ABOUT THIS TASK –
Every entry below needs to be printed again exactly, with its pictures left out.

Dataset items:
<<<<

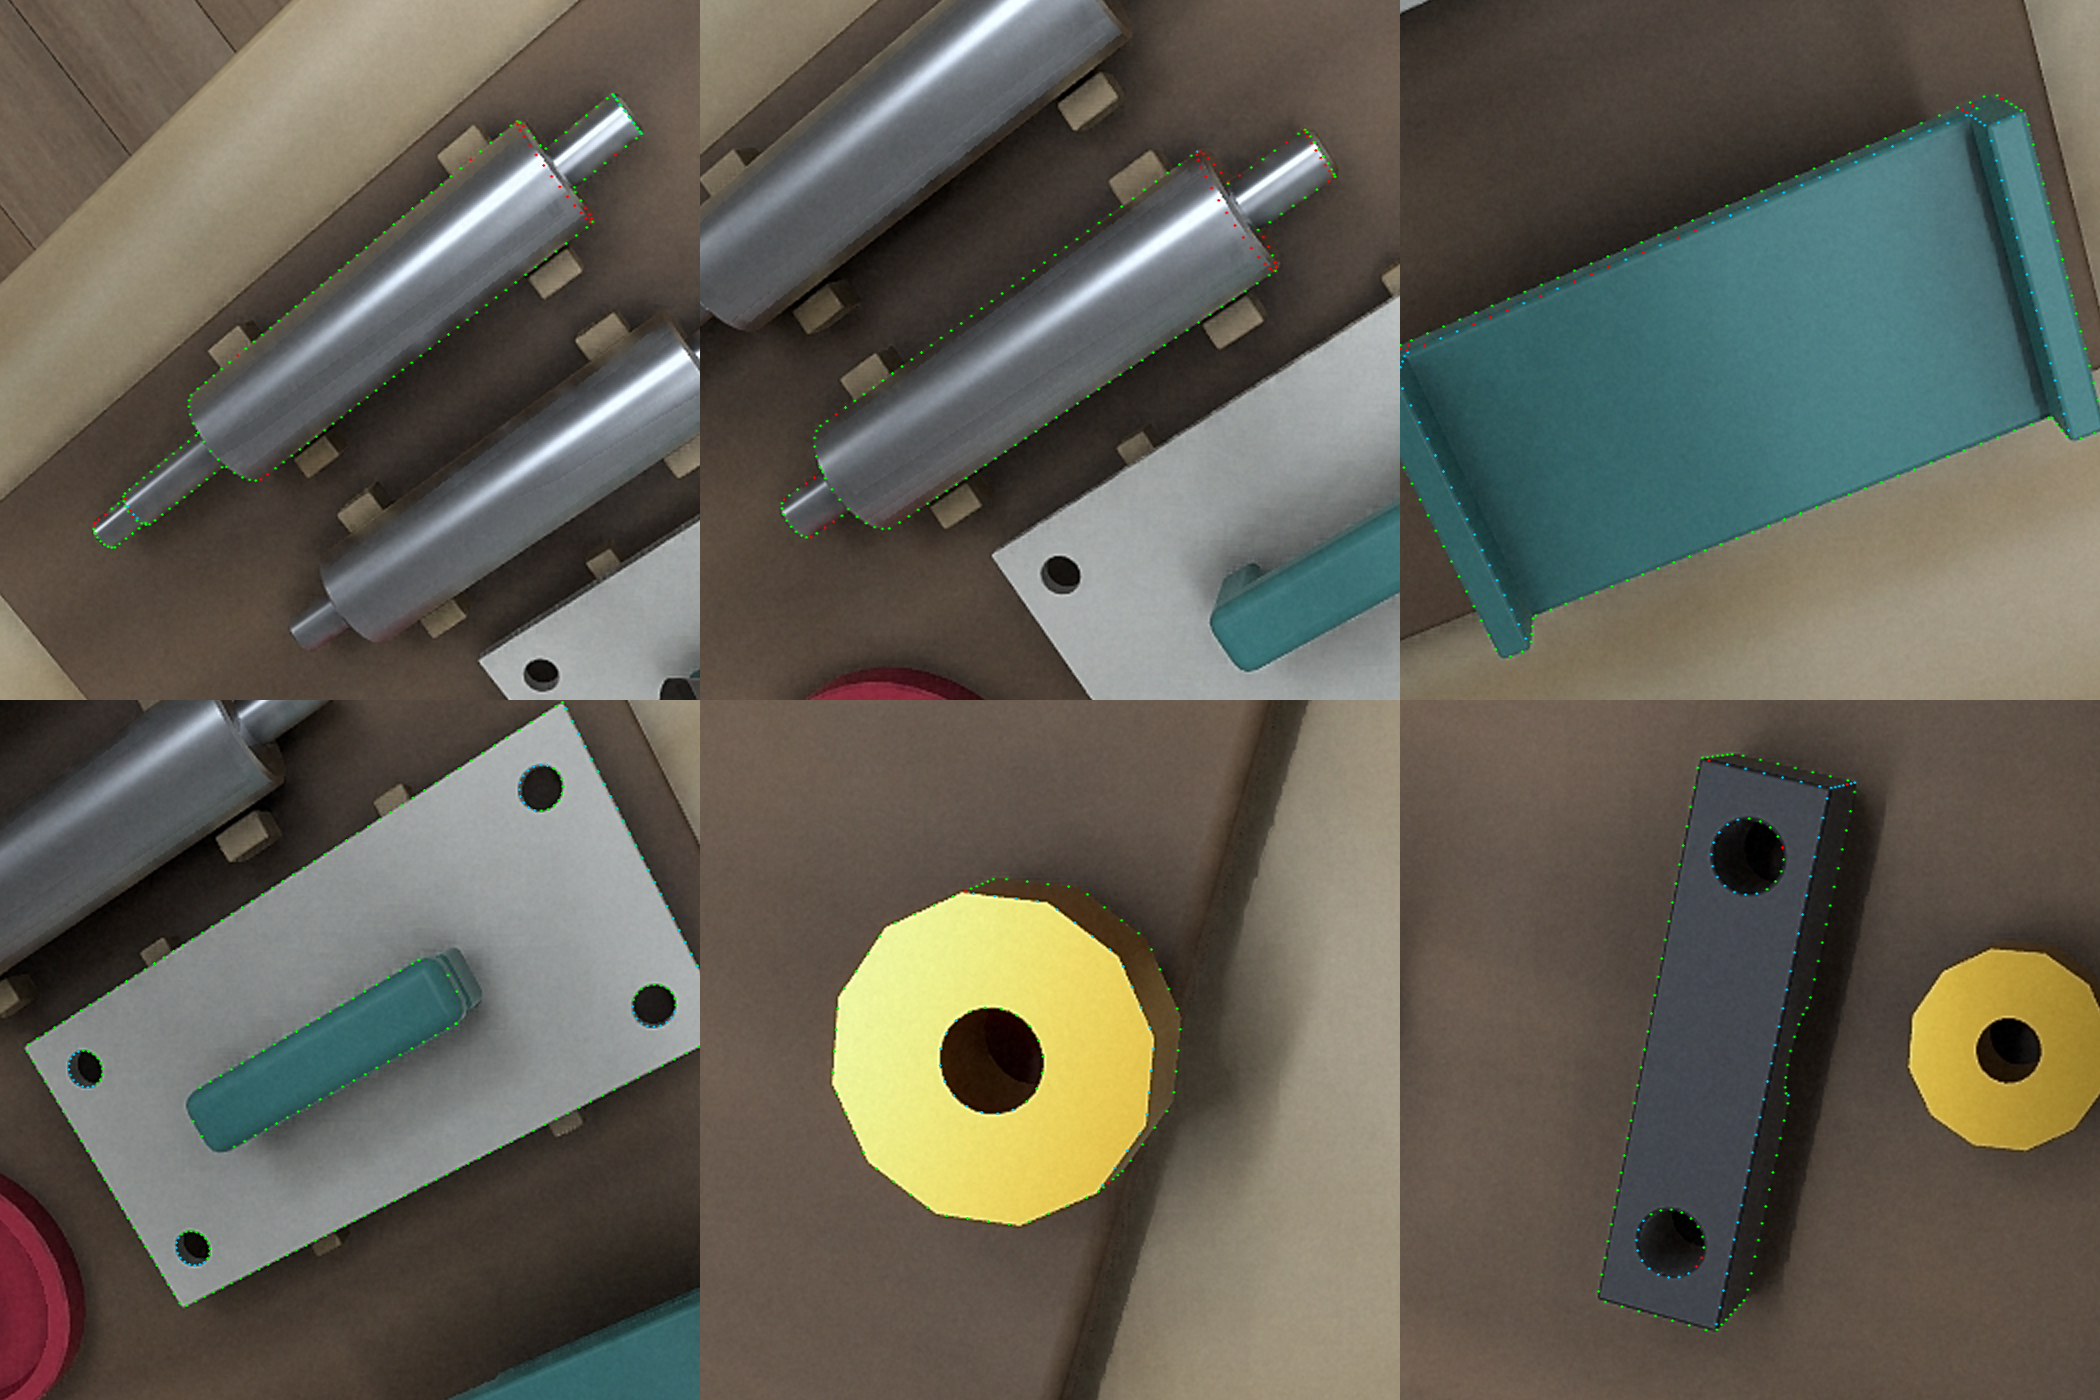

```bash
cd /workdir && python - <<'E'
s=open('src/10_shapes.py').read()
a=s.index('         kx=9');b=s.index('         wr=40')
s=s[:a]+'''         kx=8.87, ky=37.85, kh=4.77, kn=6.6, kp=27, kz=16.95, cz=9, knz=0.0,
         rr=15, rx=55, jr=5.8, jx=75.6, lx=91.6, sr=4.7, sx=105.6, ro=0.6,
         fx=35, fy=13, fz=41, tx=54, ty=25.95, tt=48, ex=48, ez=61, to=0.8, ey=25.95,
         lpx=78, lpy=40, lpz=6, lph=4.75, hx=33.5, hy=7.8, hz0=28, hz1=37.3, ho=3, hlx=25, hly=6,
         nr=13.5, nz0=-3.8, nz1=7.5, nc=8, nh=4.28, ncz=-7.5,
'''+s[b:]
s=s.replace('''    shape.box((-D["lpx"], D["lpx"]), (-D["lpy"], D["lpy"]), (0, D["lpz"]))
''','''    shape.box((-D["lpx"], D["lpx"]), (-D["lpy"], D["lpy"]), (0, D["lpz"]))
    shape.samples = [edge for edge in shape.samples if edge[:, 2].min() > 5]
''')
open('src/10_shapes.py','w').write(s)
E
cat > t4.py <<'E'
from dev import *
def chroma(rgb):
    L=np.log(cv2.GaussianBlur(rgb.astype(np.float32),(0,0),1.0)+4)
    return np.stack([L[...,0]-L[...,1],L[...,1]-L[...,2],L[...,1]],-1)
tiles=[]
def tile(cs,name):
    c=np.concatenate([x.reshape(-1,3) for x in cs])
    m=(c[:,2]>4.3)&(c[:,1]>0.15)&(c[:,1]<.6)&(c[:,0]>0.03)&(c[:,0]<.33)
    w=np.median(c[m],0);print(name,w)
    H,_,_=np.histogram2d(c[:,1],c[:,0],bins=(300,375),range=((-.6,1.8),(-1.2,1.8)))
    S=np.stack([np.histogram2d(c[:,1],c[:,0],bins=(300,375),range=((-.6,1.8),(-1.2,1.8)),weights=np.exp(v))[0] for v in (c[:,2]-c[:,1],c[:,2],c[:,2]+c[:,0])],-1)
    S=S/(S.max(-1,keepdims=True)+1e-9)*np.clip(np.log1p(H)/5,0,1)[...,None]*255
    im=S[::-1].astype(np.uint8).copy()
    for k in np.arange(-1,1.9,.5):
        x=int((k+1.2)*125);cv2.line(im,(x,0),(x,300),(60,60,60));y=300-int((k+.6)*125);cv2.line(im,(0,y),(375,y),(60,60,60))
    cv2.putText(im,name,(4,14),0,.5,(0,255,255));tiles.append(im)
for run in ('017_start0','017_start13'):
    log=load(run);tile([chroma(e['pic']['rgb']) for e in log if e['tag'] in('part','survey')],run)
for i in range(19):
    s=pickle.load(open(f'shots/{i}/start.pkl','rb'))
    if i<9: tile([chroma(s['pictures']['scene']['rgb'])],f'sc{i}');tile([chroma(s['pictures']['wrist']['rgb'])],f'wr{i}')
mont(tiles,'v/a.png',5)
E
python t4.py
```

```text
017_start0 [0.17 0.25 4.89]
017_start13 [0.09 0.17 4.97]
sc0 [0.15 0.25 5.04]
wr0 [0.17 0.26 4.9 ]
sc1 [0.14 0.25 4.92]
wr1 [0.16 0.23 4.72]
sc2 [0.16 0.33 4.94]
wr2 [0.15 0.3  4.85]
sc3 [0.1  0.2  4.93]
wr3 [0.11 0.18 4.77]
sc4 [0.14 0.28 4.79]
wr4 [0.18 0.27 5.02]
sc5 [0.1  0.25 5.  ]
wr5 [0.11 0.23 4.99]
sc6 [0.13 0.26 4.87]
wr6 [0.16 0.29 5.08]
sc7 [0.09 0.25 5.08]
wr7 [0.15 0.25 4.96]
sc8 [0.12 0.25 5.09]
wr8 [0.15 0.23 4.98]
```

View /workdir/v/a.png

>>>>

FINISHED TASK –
```bash
cd /workdir && python - <<'E'
s=open('src/10_shapes.py').read()
a=s.index('         kx=9');b=s.index('         wr=40')
s=s[:a]+'''         kx=8.87, ky=37.85, kh=4.77, kn=6.6, kp=27, kz=16.95, cz=9, knz=0.0,
         rr=15, rx=55, jr=5.8, jx=75.6, lx=91.6, sr=4.7, sx=105.6, ro=0.6,
         fx=35, fy=13, fz=41, tx=54, ty=25.95, tt=48, ex=48, ez=61, to=0.8, ey=25.95,
         lpx=78, lpy=40, lpz=6, lph=4.75, hx=33.5, hy=7.8, hz0=28, hz1=37.3, ho=3, hlx=25, hly=6,
         nr=13.5, nz0=-3.8, nz1=7.5, nc=8, nh=4.28, ncz=-7.5,
'''+s[b:]
s=s.replace('''    shape.box((-D["lpx"], D["lpx"]), (-D["lpy"], D["lpy"]), (0, D["lpz"]))
''','''    shape.box((-D["lpx"], D["lpx"]), (-D["lpy"], D["lpy"]), (0, D["lpz"]))
    shape.samples = [edge for edge in shape.samples if edge[:, 2].min() > 5]
''')
open('src/10_shapes.py','w').write(s)
E
cat > t4.py <<'E'
from dev import *
def chroma(rgb):
    L=np.log(cv2.GaussianBlur(rgb.astype(np.float32),(0,0),1.0)+4)
    return np.stack([L[...,0]-L[...,1],L[...,1]-L[...,2],L[...,1]],-1)
tiles=[]
def tile(cs,name):
    c=np.concatenate([x.reshape(-1,3) for x in cs])
    m=(c[:,2]>4.3)&(c[:,1]>0.15)&(c[:,1]<.6)&(c[:,0]>0.03)&(c[:,0]<.33)
    w=np.median(c[m],0);print(name,w)
    H,_,_=np.histogram2d(c[:,1],c[:,0],bins=(300,375),range=((-.6,1.8),(-1.2,1.8)))
    S=np.stack([np.histogram2d(c[:,1],c[:,0],bins=(300,375),range=((-.6,1.8),(-1.2,1.8)),weights=np.exp(v))[0] for v in (c[:,2]-c[:,1],c[:,2],c[:,2]+c[:,0])],-1)
    S=S/(S.max(-1,keepdims=True)+1e-9)*np.clip(np.log1p(H)/5,0,1)[...,None]*255
    im=S[::-1].astype(np.uint8).copy()
    for k in np.arange(-1,1.9,.5):
        x=int((k+1.2)*125);cv2.line(im,(x,0),(x,300),(60,60,60));y=300-int((k+.6)*125);cv2.line(im,(0,y),(375,y),(60,60,60))
    cv2.putText(im,name,(4,14),0,.5,(0,255,255));tiles.append(im)
for run in ('017_start0','017_start13'):
    log=load(run);tile([chroma(e['pic']['rgb']) for e in log if e['tag'] in('part','survey')],run)
for i in range(19):
    s=pickle.load(open(f'shots/{i}/start.pkl','rb'))
    if i<9: tile([chroma(s['pictures']['scene']['rgb'])],f'sc{i}');tile([chroma(s['pictures']['wrist']['rgb'])],f'wr{i}')
mont(tiles,'v/a.png',5)
E
python t4.py
```

```text
017_start0 [0.17 0.25 4.89]
017_start13 [0.09 0.17 4.97]
sc0 [0.15 0.25 5.04]
wr0 [0.17 0.26 4.9 ]
sc1 [0.14 0.25 4.92]
wr1 [0.16 0.23 4.72]
sc2 [0.16 0.33 4.94]
wr2 [0.15 0.3  4.85]
sc3 [0.1  0.2  4.93]
wr3 [0.11 0.18 4.77]
sc4 [0.14 0.28 4.79]
wr4 [0.18 0.27 5.02]
sc5 [0.1  0.25 5.  ]
wr5 [0.11 0.23 4.99]
sc6 [0.13 0.26 4.87]
wr6 [0.16 0.29 5.08]
sc7 [0.09 0.25 5.08]
wr7 [0.15 0.25 4.96]
sc8 [0.12 0.25 5.09]
wr8 [0.15 0.23 4.98]
```

View /workdir/v/a.png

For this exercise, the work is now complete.